Voici certains des sujets abordés dans les dix-sept nouvelles de ce livre. On reproche souvent aux recueils de ce type de contenir des textes inégaux, voire hétérogènes. Rien de tout cela ici. Si chacun raconte des histoires différentes, ces dernières auraient toutes pu figurer dans la rubrique faits divers d’une gazette du sud de l’Indiana. Chaque morceau raconte l’histoire de gens simples, plutôt ordinaires dans l’ensemble, dont la vie bascule subitement pour une raison ou pour une autre, et rarement pour le meilleur. À travers les destins tragiques de ces quelques personnages, Frank Bill nous dépeint avec une plume acérée les conditions de vie difficiles de l’Amérique profonde d’aujourd’hui et ce qu’elles entraînent. Au fil des histoires, tout y passe : l’alcoolisme, la drogue, les violences conjugales, les viols, le stress post-traumatique des vétérans des G.I., etc.

 

« À cette époque, personne ne parlait du syndrome de stress post-traumatique. Des dégâts provoqués par la guerre dans le cerveau d’un homme. Des conséquences de ce que celui-ci avait pu voire, entendre et faire avec d’autres. De même, la maltraitance des femmes était un sujet tabou. On ignorait le problème, tout simplement. C’était l ‘époque où le « jusqu’à ce que la mort nous sépare » était la règle imposée du mariage. Une femme ne quittait pas son mari, elle lui obéissait.

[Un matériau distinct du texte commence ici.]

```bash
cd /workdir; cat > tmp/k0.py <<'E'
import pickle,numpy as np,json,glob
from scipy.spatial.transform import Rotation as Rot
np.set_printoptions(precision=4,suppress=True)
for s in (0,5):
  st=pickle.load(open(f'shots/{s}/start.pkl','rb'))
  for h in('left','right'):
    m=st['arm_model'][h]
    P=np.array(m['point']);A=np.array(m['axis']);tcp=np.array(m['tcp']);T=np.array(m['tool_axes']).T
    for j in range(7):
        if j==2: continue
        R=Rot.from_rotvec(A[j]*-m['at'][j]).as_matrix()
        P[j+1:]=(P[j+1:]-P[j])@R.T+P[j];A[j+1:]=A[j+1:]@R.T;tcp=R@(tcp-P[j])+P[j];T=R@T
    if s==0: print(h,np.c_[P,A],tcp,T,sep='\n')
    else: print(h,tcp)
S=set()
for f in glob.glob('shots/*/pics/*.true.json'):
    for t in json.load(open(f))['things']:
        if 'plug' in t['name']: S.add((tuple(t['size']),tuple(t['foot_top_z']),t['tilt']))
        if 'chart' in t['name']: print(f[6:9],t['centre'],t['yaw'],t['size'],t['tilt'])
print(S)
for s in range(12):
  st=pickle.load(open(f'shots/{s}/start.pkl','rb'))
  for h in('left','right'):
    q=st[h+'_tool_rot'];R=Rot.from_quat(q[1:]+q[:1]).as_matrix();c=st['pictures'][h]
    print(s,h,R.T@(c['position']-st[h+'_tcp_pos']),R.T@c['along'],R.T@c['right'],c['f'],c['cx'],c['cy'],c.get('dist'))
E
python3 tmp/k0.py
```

Quand le Mécano battait son épouse, pourtant, la violence ébranlait les murs. Le corps de la malheureuse rebondissait d’une cloison à l’autre comme une boule de flipper, sauf qu’il n’y avait pas de petite musique électronique pour ponctuer le score, juste des suppliques et des excuses étranglées qui ne rencontraient aucune pitié. Rien que de la sauvagerie. Une fois la porte refermée sur la chambre d’à peine neuf mètres carrés, à peine plus qu’une boîte, la violence traversait les cloisons de Placoplâtre pour aller contaminer le salon. Où, du canapé dont les coussins avachis assuraient une assise confortable, deux adolescentes dévoraient des yeux l’écran du téléviseur noir et blanc. Un téléviseur qui égayait la pièce avec des images de Tom et Jerry – le genre de dessin animé conçu pour distraire les enfants, qui nourrissait leur propre dépendance à la violence. Portes claquées sur différentes parties du corps. Assiettes fracassées sur des crânes. Coups de maillet répondant aux coups de poing dans la chambre d’en face.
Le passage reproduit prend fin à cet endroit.